Once or twice a year I whisper the phrase ‘managed care’ in her ear and she doesn’t talk to me for a month. Lemme guess, she was blotto.”

“Uh, yes she was, I’m afraid.”

She shook her head to herself and sighed. “It’s hard to get her to stop the one thing left that gives her any pleasure. I really do appreciate you going, Nick. You always were the little gentleman”—she picked up an antique iron and blew dust off it—“and I’m sure it meant a lot. Do you think this thing is worth something?”

Looking at her, delighted with the quick pivots of her conversation—her speech rhythms were clearly those of someone who’d spent years away from Monarch—I told her that there was a new antiques store in town, and maybe she could get it evaluated there. She said nothing, and into that silence I suddenly found myself talking rapidly, for some reason. I could feel the cursive shapes my lips and mouth made as I gave a little speech about how the town had changed, and how the people had changed with it, and about the new crop of parents, of which I was one.

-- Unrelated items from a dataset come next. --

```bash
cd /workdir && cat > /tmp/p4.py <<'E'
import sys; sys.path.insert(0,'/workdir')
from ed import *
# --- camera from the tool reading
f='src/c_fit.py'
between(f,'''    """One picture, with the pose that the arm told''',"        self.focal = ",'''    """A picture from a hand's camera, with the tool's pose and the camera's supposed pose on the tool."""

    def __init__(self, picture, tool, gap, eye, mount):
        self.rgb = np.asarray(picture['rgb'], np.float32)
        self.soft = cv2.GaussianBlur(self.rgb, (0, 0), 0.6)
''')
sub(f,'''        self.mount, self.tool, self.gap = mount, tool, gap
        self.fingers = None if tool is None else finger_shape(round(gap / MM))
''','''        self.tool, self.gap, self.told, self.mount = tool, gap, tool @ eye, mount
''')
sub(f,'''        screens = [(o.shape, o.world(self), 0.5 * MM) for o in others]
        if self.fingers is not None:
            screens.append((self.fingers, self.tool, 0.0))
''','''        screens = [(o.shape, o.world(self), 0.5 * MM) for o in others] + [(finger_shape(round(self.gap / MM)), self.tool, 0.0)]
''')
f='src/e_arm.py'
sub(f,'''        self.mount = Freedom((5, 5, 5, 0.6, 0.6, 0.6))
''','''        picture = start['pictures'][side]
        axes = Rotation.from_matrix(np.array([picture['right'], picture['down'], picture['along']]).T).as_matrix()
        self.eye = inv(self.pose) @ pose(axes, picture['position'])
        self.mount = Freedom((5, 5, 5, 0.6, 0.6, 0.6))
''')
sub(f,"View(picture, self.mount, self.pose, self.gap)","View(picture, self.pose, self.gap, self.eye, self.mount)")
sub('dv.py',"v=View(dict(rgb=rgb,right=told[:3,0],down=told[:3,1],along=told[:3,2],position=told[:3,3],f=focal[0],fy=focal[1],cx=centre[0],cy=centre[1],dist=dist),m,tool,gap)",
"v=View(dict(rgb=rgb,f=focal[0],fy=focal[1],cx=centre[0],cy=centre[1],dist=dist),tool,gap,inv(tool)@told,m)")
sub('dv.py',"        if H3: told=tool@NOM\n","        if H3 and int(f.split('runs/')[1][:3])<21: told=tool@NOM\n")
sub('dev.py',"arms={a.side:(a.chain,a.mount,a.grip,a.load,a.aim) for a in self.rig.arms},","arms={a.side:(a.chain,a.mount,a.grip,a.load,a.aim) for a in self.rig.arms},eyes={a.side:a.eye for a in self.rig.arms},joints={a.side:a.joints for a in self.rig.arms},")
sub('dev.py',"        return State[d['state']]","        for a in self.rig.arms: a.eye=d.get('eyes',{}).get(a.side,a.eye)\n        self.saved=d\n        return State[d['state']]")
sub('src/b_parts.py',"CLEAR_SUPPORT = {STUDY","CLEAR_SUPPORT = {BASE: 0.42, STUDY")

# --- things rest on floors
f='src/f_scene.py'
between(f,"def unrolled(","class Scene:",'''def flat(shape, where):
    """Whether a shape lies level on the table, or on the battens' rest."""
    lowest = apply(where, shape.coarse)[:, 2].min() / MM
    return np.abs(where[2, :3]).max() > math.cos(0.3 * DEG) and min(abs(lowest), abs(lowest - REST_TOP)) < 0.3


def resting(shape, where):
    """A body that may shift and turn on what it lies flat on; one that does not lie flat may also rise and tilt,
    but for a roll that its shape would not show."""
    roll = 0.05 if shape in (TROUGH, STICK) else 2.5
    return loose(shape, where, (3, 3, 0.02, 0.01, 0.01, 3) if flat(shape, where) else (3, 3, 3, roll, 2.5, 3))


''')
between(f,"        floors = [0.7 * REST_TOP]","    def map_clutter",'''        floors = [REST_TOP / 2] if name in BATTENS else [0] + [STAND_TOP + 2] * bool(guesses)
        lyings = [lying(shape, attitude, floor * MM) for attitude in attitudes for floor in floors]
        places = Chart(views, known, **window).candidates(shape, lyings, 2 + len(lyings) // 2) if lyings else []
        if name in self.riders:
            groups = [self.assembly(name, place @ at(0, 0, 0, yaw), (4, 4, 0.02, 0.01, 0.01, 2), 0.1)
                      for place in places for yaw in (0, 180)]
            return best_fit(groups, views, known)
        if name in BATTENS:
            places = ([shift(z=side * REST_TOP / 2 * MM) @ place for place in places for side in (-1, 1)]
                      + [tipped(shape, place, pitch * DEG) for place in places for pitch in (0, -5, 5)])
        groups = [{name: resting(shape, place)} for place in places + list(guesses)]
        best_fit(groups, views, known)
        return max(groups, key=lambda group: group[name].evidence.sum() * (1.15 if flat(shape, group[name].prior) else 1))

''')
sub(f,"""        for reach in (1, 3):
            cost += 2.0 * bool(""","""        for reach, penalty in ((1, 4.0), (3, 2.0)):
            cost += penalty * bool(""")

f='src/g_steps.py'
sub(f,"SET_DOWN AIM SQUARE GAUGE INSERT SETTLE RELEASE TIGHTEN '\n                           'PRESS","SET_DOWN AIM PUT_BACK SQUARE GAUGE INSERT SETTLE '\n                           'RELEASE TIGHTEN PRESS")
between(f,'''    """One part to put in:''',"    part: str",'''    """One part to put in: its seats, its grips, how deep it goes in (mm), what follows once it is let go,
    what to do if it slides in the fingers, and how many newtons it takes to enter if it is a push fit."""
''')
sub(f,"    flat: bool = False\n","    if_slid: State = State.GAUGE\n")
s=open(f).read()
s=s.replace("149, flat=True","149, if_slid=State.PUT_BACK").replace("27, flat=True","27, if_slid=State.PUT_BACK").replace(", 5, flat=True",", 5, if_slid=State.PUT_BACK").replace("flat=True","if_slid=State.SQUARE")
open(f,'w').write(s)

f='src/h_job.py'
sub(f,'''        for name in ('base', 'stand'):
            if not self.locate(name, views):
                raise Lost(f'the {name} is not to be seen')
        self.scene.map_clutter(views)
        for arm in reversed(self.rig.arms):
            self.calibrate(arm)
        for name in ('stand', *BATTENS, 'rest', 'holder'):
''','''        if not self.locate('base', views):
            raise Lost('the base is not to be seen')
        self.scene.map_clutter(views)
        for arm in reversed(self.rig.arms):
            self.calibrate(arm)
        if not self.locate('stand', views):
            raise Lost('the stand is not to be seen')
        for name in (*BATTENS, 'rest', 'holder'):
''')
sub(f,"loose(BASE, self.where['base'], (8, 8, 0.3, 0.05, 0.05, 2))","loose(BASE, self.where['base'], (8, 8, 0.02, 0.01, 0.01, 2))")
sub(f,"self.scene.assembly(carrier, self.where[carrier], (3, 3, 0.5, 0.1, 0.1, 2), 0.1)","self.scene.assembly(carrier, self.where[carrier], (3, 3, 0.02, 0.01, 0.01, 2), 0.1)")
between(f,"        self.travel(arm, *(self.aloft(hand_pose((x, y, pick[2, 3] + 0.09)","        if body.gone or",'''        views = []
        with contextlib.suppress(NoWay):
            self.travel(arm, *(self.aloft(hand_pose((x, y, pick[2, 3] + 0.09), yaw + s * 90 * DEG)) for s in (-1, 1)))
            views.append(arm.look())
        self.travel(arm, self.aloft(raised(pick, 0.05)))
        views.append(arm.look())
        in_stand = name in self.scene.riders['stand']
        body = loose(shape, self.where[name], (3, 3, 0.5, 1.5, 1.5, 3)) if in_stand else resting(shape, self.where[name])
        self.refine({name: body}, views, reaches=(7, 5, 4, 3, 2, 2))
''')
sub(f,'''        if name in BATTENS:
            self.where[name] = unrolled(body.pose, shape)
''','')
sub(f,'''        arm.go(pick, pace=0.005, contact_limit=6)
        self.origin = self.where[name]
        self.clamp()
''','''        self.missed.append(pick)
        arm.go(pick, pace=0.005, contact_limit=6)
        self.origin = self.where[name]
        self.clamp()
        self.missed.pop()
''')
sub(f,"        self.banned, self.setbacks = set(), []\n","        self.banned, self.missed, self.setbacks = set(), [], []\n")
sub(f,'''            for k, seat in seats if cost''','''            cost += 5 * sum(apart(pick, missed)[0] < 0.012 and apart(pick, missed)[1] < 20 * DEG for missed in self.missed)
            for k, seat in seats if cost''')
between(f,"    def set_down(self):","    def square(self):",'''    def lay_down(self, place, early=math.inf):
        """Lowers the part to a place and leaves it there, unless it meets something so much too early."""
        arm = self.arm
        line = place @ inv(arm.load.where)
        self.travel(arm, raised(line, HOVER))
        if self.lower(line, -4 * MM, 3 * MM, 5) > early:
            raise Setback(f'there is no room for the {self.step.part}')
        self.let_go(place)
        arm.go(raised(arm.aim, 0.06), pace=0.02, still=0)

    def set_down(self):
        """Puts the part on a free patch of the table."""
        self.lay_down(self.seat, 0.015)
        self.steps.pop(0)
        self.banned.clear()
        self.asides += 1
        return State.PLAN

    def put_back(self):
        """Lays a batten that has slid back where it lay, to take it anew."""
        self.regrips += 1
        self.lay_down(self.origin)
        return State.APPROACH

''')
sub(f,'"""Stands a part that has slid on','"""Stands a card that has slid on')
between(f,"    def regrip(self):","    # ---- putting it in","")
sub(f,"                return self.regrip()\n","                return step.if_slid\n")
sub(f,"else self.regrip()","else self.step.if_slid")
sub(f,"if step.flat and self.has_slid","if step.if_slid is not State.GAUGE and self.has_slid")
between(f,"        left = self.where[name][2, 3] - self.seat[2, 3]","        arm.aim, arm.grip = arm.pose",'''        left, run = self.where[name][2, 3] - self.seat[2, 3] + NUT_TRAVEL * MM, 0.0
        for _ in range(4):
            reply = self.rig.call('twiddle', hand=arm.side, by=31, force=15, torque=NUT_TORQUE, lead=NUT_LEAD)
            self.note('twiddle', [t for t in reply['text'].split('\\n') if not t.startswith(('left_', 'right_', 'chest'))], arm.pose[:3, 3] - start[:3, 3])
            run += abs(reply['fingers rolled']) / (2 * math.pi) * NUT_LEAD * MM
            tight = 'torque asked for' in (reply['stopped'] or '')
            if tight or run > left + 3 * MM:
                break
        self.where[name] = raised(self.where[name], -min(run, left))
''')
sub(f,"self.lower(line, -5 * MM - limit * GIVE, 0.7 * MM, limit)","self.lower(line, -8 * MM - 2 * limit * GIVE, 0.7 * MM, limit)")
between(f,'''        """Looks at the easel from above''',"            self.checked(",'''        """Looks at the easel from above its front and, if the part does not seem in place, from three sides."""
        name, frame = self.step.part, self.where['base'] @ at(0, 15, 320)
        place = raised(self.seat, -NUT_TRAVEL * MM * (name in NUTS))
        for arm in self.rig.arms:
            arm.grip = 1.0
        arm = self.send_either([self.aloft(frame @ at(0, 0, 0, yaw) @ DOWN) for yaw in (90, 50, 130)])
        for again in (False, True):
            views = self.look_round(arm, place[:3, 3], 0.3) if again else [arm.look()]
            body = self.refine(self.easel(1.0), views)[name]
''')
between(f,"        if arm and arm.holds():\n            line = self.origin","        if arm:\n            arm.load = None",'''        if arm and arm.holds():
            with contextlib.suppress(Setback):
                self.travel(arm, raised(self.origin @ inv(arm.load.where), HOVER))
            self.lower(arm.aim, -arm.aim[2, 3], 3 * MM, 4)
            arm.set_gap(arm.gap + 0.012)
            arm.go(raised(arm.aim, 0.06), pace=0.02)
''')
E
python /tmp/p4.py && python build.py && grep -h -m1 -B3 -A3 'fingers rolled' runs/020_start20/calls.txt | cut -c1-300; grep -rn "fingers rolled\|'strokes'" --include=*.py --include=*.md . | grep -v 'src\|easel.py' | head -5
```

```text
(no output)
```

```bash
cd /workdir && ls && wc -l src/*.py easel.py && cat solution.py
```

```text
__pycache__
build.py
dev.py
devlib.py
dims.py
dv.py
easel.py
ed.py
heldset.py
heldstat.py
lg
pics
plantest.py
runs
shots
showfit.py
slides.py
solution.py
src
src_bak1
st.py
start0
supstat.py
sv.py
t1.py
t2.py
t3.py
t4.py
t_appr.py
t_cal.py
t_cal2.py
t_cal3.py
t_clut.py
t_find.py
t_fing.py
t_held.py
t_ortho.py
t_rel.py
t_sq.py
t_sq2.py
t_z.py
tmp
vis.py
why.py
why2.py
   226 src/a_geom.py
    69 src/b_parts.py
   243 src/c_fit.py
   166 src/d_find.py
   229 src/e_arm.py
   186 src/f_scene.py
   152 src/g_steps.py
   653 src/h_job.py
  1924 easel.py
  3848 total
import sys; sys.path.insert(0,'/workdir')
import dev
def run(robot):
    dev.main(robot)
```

I could hear myself babbling on robotically about the real but difficult satisfactions of home life, and how, though for a while things had been rocky between Lucy and me, we seemed to have found our own real if somewhat fragile peace. I liked that peace, I said, lying. Belinda wasn’t speaking back. She seemed instead to be wholly absorbed in staring at her iron. Finally she put the iron down.

“Come here,” she said, and when I took a step forward, still talking, she bent over and kissed me on the mouth. Her lips were covered with a faintly waxy paste that tasted
of synthetic fruit, but behind that was a deep, roused plumpness that dropped through my body in a hot curtain. The arches of my feet curled.

“Relax,” she said softly.

I was too flustered to speak for a moment.

“You’re with an old friend who knows you very well. I don’t need the blow-by-blow of the last ten years. It means a lot that you came to see me today, Nicky. It’s important for me and I thank you for it.”

I looked at her, feeling static and suddenly expanded within at the same time. It was one of those bell-timbre moments. I think I began smiling stupidly.

“You’re welcome,” I said.

She laughed at me, but gently, and in a way that was so familiar to me it was like a touch upon the foundations of my own soul. Even the silence that followed seemed familiar. During that special high school summer twenty years earlier, we’d been apprentice dharma bums together, transported by the dreamy mumblings of Carlos Castaneda to a place where we found the quiet itself a fraught, richly communicating thing. If we listened carefully enough, we were certain that the distances had a hiss; that trees sighed, even on windless days; that clouds breathed their way backward across the sky. In that bell jar of sacred silence, we slowly took off each other’s clothes, and fucked votively, struck dumb with reverence for the way quiet seemed naturally to gather around our moving bodies. I couldn’t help smiling as I remembered the innocence of that summer, and the way we dressed throbbing desire in high-toned sentiments. Later, after college, it would all become much easier. I lifted my eyes and looked at her. A wall of ancient
feeling stood between us in the dusty air of the shed. She leaned forward through the wall and threaded her fingers into mine.

“This is nice,” she said quietly.

“Yes it is.”

We looked away from each other, both embarrassed, I think, by the sudden surge of feeling, and then she gently unlaced her hand from mine, and we continued to move through the things, but more quietly, she sorting what she didn’t want into one pile of junk, and taking those few pieces—an antique sconce, some candlesticks, a beautiful pewter serving set—she did. After about half an hour, we were done.